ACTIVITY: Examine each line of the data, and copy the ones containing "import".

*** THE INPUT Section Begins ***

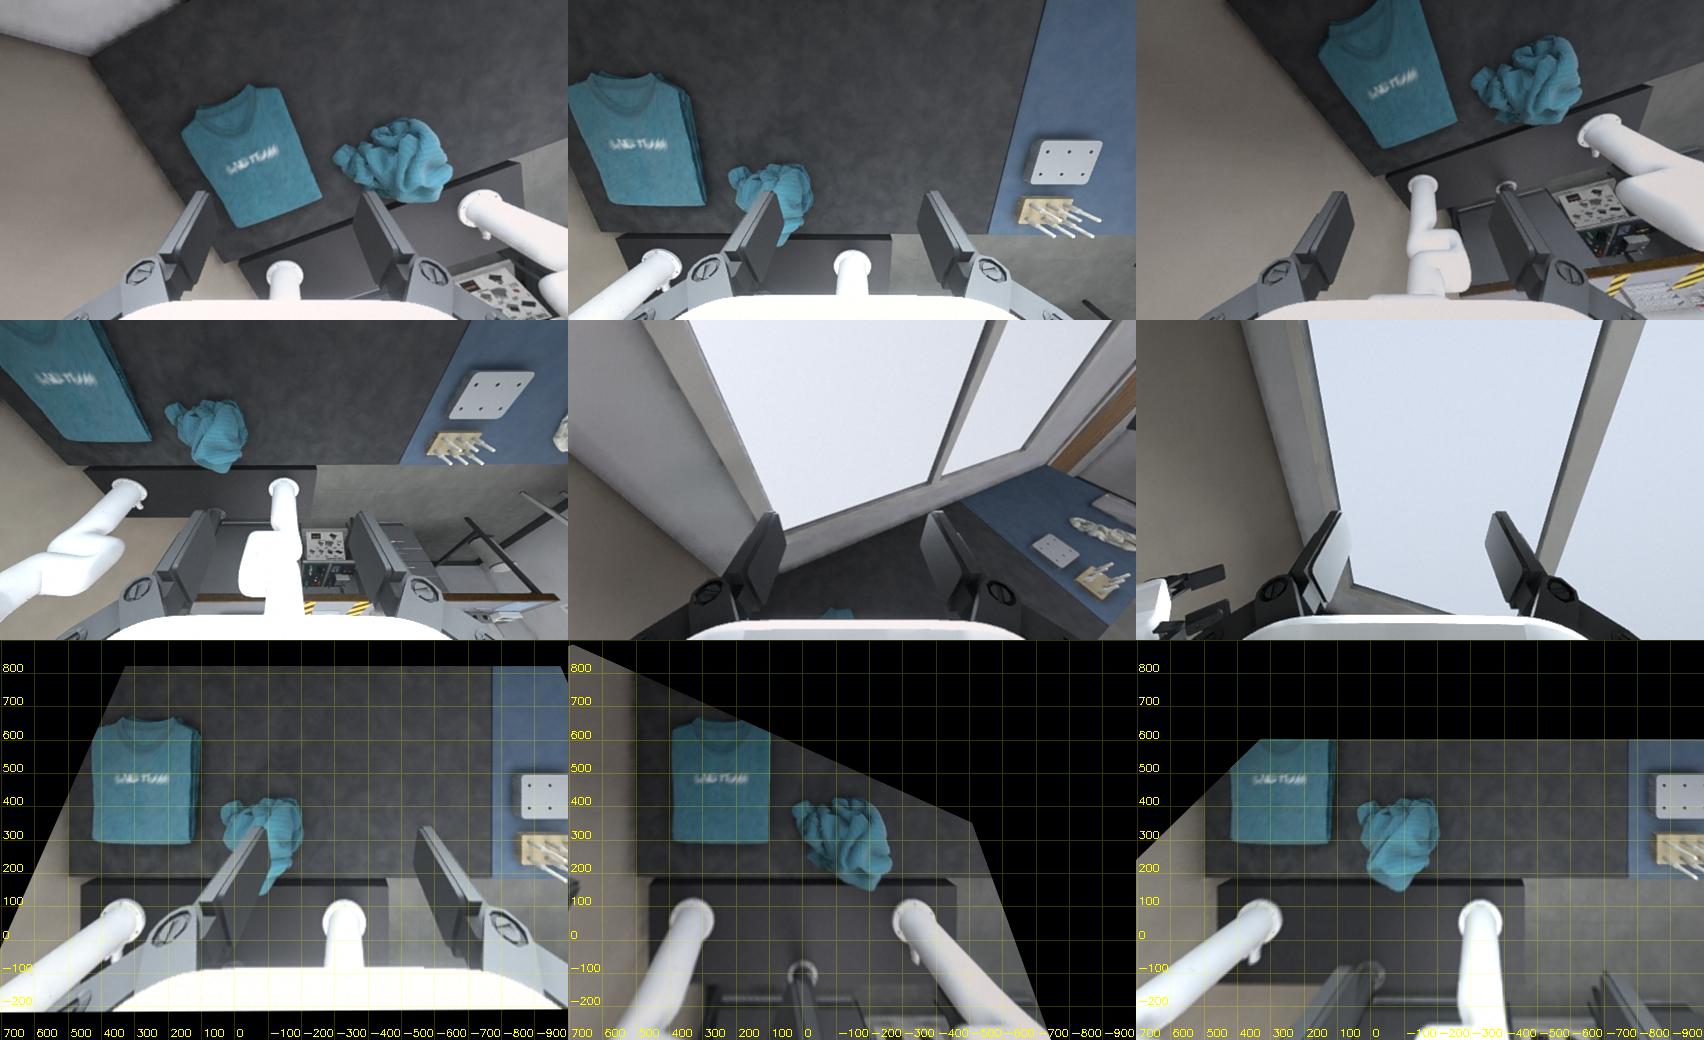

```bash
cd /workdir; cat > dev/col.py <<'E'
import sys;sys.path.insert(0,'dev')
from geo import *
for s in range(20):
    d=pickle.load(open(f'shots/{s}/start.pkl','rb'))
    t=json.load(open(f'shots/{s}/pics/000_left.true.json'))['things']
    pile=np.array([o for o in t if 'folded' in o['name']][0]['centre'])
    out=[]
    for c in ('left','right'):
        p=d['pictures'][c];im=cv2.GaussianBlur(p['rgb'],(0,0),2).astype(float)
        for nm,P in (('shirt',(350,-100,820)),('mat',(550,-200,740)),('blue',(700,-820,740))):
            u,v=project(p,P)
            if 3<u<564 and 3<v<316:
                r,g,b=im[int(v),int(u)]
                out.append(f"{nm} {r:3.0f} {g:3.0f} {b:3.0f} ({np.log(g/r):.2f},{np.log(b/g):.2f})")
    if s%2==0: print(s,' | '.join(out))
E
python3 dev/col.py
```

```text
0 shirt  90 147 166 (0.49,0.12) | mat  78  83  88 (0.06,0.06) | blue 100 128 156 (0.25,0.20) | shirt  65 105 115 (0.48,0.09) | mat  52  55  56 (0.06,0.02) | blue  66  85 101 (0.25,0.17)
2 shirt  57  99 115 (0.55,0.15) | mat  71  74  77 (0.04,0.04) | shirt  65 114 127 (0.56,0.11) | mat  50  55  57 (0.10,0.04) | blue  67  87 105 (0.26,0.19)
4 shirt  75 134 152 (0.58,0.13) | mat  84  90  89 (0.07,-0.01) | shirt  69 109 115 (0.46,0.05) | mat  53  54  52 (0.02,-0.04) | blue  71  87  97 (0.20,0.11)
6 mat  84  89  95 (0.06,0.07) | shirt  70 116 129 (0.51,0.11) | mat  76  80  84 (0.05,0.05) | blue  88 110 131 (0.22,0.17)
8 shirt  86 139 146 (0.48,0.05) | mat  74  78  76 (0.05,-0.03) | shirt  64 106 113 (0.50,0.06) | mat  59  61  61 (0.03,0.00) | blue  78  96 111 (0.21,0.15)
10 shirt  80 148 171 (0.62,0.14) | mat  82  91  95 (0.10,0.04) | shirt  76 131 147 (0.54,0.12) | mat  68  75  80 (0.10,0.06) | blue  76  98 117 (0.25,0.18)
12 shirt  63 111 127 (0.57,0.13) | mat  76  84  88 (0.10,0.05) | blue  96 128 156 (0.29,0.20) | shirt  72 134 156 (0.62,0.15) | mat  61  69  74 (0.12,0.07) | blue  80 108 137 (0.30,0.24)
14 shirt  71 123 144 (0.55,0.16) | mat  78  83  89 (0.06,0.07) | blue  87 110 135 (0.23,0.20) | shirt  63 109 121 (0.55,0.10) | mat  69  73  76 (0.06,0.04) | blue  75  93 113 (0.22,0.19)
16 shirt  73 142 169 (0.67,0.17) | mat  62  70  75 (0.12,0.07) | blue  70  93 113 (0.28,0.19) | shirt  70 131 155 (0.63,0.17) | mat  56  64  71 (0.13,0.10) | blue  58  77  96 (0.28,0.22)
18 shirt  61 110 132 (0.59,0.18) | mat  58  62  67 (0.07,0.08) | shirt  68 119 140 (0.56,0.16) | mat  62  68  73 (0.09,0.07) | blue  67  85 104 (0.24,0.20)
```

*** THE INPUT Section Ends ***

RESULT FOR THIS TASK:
import sys;sys.path.insert(0,'dev')
from geo import *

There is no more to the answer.